The other game system had a limit on the amount of (magic/psionic) skills available to choose. It was a hard limit of 3 different disciplines, where one could not start to develop a new one until the previous one had been maxed, which I intended to be a little more flexible with. We used a custom rule then to allow for a character to grow in psionic power and break the 3-power limit. We have a talent system now, which (inspired by the Force Rating talent from Star Wars) can be used to simulate the growth. Hence allowing a character to take more different skills with the aforementioned P.S.L. talent.

The other system limited powers to three separate disciplines max, and you had to fully develop one before being able to take the next discipline. While clunky, it limited power gaming (theoretically, for I had the fortune of having not a single player that tried to break the system). With the P.S.L. ranked talent I presented as a skill/discipline rank limit, I tried to open more options (such as developing two or three psionic powers at the same time) while still putting down a heavy investment of XP for characters that 'want it all'.

Come to think of it, by limiting the P.S.L. talent to rank 5 (Tier 5), a character couldn't 'get it all', due to the limit on amount of disciplines in the P.S.L. talent.

As such, I didn't simply reskin magic rules, I tried to adapt, within the FFG Dice Pool system with Genesys as its base, the psionics as we (sort of) played them then. Thoughts on that? Does it seem balanced? Is it open to abuse? Is it too much to have more than three skills dedicated to psionics? Will the talent be a problem?

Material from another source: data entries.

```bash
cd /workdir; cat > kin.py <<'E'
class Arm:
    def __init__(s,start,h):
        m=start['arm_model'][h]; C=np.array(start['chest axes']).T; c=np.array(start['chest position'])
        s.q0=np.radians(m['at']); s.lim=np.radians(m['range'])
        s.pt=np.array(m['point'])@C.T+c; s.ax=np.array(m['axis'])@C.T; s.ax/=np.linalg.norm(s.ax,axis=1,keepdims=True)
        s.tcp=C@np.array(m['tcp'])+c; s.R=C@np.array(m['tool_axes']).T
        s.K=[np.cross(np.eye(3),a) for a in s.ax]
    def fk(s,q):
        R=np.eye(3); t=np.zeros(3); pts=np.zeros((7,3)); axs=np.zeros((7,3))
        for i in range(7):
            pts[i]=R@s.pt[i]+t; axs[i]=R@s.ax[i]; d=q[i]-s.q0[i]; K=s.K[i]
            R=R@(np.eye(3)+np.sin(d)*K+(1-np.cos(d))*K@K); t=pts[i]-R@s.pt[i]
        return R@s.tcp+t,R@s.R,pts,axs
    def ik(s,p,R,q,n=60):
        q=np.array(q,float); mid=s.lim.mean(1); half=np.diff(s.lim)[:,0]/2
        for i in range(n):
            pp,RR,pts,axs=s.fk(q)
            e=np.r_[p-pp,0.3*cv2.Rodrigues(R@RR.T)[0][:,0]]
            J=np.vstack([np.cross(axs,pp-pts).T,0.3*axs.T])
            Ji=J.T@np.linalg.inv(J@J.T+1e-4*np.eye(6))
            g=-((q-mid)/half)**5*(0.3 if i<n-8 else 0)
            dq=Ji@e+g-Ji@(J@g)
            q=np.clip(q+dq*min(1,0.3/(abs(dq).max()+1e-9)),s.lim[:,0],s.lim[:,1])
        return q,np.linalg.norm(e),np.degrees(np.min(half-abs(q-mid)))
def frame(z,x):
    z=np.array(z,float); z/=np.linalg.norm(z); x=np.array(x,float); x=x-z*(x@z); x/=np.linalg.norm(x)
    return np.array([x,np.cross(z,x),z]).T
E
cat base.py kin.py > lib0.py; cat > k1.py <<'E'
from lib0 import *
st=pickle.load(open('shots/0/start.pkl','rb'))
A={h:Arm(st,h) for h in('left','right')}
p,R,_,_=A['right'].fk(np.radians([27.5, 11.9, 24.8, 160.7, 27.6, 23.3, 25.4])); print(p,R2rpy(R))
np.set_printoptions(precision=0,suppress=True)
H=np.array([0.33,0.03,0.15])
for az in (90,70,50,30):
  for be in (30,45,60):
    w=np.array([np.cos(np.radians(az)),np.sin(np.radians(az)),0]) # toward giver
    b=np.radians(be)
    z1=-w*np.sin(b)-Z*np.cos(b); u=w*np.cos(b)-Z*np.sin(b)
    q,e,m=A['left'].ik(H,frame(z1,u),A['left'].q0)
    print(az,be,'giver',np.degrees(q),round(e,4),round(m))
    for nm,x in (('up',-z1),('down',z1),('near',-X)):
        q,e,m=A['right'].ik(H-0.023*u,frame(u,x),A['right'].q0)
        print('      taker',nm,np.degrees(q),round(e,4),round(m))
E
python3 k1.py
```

I don't really see the point of the talent. Buying ranks in skills already has a cost, and is therefore already self limiting. The power of spells is limited by the ranks in skills and knowledge, so power is also limited by cost. The talent just makes things more expensive, which may be fine for the balance of your homebrew, but seems clunky. Why not just make magic skills more expensive to buy?

Honestly, having to buy up three or more magic skills is going to be extremely expensive for characters by itself.

Disciplines are covered by talents. Three characters may all have three ranks of Mechanics, but talents are the differentiation between a garage mechanic, a craftsman, and a demolitionist.

I'm playing around with a setting that only needs a single magic skill. To make up for this, spells are split into differentiating categories, and I introduced talents that allow characters to specialize in one category while being deficient in another. Do much the same: Translate your disciplines into different psionic powers, divide the powers among your psionic skills (you may only two of the three suggested, Intellect and Willpower), and create talents that give incentive for favoring a discipline over another.